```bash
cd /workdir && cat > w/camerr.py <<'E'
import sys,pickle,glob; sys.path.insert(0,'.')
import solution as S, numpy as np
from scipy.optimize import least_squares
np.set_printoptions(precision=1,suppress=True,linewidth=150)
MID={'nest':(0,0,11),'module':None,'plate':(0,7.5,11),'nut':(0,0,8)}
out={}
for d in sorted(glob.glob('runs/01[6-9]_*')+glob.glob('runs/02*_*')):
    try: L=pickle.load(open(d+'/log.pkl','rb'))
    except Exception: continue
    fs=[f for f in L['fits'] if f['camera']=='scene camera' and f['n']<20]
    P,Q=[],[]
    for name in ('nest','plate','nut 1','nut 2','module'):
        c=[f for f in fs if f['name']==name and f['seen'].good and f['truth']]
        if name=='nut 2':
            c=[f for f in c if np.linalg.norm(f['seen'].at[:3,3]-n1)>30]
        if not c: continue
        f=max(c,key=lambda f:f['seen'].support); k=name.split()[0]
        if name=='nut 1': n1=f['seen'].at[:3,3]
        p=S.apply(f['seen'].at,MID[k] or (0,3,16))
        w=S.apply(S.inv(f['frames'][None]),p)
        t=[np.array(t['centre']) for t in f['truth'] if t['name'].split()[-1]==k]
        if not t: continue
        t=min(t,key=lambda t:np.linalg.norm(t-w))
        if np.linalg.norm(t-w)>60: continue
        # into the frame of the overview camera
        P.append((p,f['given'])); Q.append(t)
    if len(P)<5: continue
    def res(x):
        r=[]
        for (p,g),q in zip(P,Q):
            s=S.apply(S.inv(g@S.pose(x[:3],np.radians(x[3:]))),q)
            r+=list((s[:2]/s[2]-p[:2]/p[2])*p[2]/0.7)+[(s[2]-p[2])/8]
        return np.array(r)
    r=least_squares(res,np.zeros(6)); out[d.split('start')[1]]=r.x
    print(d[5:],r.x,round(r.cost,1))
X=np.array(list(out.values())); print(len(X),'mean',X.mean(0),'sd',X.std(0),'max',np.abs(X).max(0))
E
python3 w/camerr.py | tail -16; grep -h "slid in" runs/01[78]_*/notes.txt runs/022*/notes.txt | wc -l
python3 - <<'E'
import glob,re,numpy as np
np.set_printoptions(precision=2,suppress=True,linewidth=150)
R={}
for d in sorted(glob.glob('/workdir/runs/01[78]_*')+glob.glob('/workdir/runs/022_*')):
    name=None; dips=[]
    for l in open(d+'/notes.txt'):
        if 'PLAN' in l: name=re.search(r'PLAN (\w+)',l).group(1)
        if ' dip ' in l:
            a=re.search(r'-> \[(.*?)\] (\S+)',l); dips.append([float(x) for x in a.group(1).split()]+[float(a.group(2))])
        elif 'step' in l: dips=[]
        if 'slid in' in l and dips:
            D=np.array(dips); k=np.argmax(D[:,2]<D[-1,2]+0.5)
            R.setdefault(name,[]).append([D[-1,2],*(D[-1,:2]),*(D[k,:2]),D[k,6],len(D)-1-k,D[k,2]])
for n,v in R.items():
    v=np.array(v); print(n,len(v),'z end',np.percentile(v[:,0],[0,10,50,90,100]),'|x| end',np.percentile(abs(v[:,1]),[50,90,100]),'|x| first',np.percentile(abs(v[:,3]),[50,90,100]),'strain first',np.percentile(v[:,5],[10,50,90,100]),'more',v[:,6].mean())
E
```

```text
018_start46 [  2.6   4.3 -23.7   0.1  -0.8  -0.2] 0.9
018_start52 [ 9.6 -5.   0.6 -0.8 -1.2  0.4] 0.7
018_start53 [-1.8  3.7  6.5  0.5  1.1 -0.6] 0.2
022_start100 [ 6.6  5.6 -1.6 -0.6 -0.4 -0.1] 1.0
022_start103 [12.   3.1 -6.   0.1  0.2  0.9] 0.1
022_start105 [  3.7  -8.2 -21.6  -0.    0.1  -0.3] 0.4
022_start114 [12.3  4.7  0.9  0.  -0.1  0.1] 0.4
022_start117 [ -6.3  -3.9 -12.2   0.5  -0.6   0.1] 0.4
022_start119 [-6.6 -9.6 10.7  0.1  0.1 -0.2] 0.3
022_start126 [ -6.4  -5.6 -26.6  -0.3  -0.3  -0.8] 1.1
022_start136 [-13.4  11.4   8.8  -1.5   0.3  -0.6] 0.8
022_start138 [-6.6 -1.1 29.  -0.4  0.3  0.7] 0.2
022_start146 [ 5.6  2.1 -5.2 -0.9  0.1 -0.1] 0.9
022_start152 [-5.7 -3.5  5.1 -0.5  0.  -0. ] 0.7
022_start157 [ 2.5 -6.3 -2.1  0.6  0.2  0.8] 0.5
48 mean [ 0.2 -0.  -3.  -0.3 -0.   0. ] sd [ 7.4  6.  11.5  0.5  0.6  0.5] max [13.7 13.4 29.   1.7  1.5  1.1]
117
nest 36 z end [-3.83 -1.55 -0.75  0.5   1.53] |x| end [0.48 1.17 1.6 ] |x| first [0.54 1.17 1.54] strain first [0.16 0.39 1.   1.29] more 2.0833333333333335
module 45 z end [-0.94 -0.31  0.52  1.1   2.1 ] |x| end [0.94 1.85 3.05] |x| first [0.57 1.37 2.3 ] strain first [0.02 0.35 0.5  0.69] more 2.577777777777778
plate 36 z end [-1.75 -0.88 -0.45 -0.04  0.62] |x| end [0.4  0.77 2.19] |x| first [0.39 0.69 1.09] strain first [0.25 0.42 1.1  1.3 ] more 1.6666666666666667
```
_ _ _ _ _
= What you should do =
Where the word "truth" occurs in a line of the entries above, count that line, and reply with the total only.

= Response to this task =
2